The first thing to remember about CPR is that if it is necessary the person is dead to begin with, so you can't do any further harm. Everything else is statistics.
That said, my department has just completed their part in a multi-year, multi-city North American study. At variation with the generally accepted AHA standards, our department (4th largest in North America) concentrated on early defib taking priority over all else. As I understand it, the study was designed to answer the "chicken and an egg" question: is it more important to circulate oxygenated blood or to re-establish a normal heart ryhthm?
I have not seen a formal report or analysis of the data as yet. But when we received our new protocols a few weeks ago, the defib has been dramatically de-emphasized in favour of early and efficient CPR compressions -- even ahead of establishing an airway. I leave you to draw your own conclusions as to the study's findings.
Personally, I have brought back several people with CPR alone. In two cases we captured the event on the monitor. The first was under the old AHA standard of 1 minute of CPR followed by de-fib. One rescuer was doing compressions, another airway (BVM over OPA) and the third was connecting electrodes. The strip showed compressions modulated by v-fib, then a couple of irregular QRS complexes and a cessation of CPR (more on that in a moment) and a gradual steadying into normal sinus rhythm. Respirations returned very shortly thereafter.
In the second case, Px was reported as choking. I connected the SAED, Px was asystole, and we proceeded to CPR. We could not establish an airway and I proceeded to abdominal thrusts alternating with attempted CPR. Thrusts would not clear the airway but brought a piece of meat up just far enough to be grasped with forceps and extracted. Shortly after O2 was introduced by BVM (but prior to intubation and drug therapy), we detected a spontaneous return of pulse during compressions. After a few minutes of bagging only, (and epinephrine etc.) respirations returned.

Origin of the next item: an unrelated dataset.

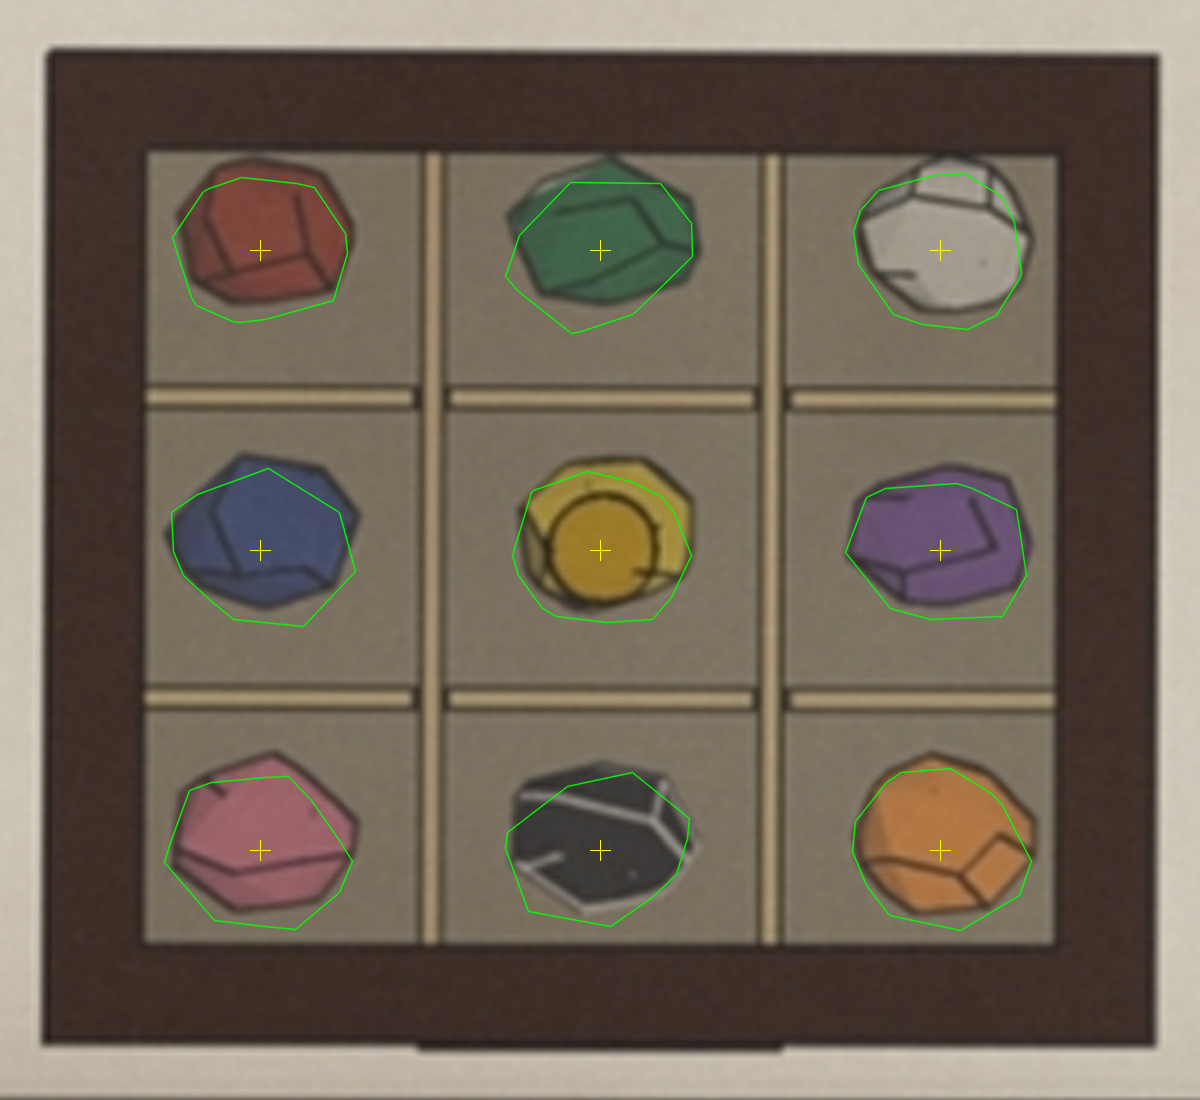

In both these cases, the return of pulse was detected early. Why? Because I was taught to monitor carotid pulse periodically during compressions to verify effectiveness. I felt the return of pulse. Femoral pulse is great and all, but we are really concerned with oxygenating the brain -- not the legs. It is a simple matter for a rescuer performing an inverse jaw thrust to reach down with one finger and verify a pulse. Not only does a natural pulse feel different, it's really obvious when it occurs between compressions.
I do not present these cases as typical, but as documented proof of the fallacy that early defib is the only effective treatment. Early defib is merely one tool in the bag.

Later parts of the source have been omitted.